Editor’s note: Theresa, with some help from her fellow reporters, wrote this newsletter before, in between, and after participating in the STAT event yesterday! Shoutout to a true superstar on and offstage.
Bill Gates is concerned about vaccine skepticism
STAT hosted billionaire philanthropist Bill Gates live in Cambridge yesterday, at our event: Women’s Health, Unstuck. In a conversation with Matt Herper, Gates expressed concern over growing vaccine skepticism in the U.S. and the damage that can be done globally when those claims are exported. “Vaccine skepticism in the U.S. kills more children outside the U.S. — because it transfers that skepticism — than it does inside the United States,” Gates said. STAT’s Helen Branswell wrote about it.
Earlier in the day, the Gates Foundation announced that it will commit $2.5 billion through 2030 to support dozens of different approaches for improving women’s health, particularly focusing on research and development. At the event, I spoke to four leaders in women’s health about the promise of innovation in women’s health and the importance of making sure medical advances are made available to the people most in need. “Innovation is meaningless if people don’t access it,” said Bisola Ojikutu, Boston’s public health commissioner.
Scott Johnson, a biotech CEO working to address preeclampsia, agreed: “It’s invention, but doesn’t change the marketplace.”
There’s a man named Mark who can control an iPad with his thoughts. Others will soon join him, thanks to a new partnership between Apple and Synchron.

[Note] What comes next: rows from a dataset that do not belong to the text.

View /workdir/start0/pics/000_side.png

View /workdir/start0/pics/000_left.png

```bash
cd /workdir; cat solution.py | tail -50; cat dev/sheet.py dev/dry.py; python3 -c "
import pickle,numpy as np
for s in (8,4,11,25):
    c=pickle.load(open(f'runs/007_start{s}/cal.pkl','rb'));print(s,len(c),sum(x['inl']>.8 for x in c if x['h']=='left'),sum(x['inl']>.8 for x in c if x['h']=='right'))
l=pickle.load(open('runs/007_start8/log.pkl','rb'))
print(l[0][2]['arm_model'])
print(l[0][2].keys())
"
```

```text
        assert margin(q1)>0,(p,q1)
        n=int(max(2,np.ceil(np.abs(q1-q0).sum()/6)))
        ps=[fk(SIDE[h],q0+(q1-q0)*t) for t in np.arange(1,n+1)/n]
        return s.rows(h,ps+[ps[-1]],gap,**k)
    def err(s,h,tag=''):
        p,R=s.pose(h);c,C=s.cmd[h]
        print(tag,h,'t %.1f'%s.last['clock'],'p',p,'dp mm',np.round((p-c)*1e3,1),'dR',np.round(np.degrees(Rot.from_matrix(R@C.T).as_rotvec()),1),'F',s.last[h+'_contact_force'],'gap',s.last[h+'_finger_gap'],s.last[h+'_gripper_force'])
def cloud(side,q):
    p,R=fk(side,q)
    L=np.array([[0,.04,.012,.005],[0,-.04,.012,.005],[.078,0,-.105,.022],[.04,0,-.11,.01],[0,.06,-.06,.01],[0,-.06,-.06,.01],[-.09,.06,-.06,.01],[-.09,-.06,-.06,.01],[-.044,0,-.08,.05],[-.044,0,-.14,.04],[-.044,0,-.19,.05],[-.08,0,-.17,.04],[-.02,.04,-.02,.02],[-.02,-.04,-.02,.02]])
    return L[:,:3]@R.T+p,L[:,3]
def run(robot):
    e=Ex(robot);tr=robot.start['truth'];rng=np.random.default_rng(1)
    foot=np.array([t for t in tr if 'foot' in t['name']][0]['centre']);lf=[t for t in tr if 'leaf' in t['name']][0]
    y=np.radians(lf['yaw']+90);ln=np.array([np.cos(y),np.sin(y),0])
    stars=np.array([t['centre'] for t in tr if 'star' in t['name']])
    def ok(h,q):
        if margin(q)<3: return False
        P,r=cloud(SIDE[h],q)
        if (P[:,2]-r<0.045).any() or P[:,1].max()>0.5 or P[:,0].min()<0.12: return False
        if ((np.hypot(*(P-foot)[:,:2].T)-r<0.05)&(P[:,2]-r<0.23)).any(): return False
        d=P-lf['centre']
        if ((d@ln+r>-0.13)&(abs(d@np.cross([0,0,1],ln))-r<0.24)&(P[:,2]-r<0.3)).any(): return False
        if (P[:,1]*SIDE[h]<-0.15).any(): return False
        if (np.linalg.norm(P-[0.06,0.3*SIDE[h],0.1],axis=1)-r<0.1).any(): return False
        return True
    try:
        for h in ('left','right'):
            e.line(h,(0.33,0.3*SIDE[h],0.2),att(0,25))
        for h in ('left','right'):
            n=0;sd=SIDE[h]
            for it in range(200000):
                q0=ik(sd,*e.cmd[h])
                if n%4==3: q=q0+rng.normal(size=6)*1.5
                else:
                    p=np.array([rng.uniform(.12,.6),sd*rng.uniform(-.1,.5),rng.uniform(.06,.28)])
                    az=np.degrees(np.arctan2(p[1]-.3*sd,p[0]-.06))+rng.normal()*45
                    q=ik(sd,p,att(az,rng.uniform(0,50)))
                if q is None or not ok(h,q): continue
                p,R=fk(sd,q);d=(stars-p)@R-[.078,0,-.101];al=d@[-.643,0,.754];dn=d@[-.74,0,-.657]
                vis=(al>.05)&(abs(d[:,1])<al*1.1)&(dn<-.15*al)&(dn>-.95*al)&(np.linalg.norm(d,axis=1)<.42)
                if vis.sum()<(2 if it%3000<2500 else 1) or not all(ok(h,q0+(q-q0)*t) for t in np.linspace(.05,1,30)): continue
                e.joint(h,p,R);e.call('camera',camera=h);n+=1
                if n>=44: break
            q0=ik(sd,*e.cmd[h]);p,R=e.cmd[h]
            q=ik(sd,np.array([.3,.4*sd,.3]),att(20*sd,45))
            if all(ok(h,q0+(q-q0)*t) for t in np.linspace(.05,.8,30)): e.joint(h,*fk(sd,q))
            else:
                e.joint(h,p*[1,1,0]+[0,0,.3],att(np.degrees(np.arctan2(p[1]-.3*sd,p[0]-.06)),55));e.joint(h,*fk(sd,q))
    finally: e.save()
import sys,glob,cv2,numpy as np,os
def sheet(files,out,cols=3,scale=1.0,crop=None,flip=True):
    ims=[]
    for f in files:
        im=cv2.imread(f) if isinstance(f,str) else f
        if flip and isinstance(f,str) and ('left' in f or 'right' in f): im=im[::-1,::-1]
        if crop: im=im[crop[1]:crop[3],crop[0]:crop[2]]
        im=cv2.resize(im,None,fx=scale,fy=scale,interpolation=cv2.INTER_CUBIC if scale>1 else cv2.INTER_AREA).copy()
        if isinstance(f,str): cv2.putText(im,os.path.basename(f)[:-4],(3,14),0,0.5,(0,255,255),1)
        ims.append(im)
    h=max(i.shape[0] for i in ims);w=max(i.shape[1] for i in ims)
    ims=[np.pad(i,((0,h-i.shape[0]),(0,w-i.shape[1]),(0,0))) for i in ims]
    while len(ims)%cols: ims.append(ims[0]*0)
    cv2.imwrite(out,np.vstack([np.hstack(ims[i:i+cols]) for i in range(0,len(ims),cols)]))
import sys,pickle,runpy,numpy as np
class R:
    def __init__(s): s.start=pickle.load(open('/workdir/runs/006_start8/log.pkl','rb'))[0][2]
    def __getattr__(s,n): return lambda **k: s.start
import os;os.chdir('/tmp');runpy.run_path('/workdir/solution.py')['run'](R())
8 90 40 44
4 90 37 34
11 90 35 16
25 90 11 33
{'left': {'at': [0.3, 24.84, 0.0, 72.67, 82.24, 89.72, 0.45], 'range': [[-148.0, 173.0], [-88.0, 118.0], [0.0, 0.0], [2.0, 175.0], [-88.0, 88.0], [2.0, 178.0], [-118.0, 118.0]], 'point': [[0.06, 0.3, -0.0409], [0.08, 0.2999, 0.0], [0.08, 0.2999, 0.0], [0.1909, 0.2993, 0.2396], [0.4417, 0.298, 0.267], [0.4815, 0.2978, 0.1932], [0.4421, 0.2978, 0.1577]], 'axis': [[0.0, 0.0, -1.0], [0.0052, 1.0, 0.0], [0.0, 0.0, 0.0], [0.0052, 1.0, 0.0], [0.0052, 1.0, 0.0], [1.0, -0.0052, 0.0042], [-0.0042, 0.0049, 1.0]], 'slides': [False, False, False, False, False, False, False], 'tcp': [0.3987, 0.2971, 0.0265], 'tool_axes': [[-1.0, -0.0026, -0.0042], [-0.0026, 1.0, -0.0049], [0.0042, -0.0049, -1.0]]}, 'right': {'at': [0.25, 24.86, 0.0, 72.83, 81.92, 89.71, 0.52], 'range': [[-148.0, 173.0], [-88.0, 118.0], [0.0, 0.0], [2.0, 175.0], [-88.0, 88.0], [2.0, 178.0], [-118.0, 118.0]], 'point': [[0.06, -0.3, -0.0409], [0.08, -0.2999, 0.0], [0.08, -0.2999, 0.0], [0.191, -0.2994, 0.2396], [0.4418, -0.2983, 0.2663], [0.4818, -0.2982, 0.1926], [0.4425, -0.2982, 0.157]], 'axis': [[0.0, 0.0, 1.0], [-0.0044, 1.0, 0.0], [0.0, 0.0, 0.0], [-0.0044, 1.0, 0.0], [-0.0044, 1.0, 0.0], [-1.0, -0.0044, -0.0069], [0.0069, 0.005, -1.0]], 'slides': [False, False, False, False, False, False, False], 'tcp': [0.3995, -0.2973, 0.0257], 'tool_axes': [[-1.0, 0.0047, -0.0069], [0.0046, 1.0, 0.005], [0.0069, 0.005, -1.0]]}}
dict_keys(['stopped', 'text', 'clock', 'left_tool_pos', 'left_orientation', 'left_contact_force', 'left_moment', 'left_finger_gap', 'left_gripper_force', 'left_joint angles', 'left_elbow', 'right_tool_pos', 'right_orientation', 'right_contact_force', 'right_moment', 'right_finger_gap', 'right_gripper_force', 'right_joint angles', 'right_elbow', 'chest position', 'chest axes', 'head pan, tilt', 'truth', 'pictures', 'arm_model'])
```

It’s the latest step forward for a field that a 2024 Morgan Stanley report suggests could eventually grow to $400 billion in total market share.
The brain-computer interface company published a video Monday showing Mark, who has ALS, lying on a bed while he flicks through various applications on the device. In May, Apple announced a new protocol that would help companies such as Synchron and Neuralink link a person’s device with their phone or a computer. The device works via a stent threaded into a vein in the brain’s motor cortex. The electrodes pick up brain activity and send it to a small computer before beaming it via Bluetooth to the phone.
While not as flashy as Neuralink’s demo of an implantee playing Counterstrike, Mark clicking through applications on an iPad is much more in line with what people with disabilities say they want out of a brain-computer interface: increased independence and communication abilities. — Rose Broderick
New approach to infertility has backing of MAHA, but not science
A new approach to infertility, labeled restorative reproductive medicine, could “restore” women’s ability to conceive through natural methods. It could offer a solution to falling birth rates, medical practices which bypass the root causes of infertility, and women’s lack of control over their health. That is, according to proponents of the approach, which has been gaining legislative traction at both the state and national levels over the past year.
However, critics say that RRM is nothing new. Rather, they maintain that it is an ideological repackaging of ineffective and sometimes outdated techniques, such as exploratory surgery and hormone balancing. For many clinicians, the approach contributes little to the science of reproductive health, while spreading harmful, non-evidence based rhetoric about IVF.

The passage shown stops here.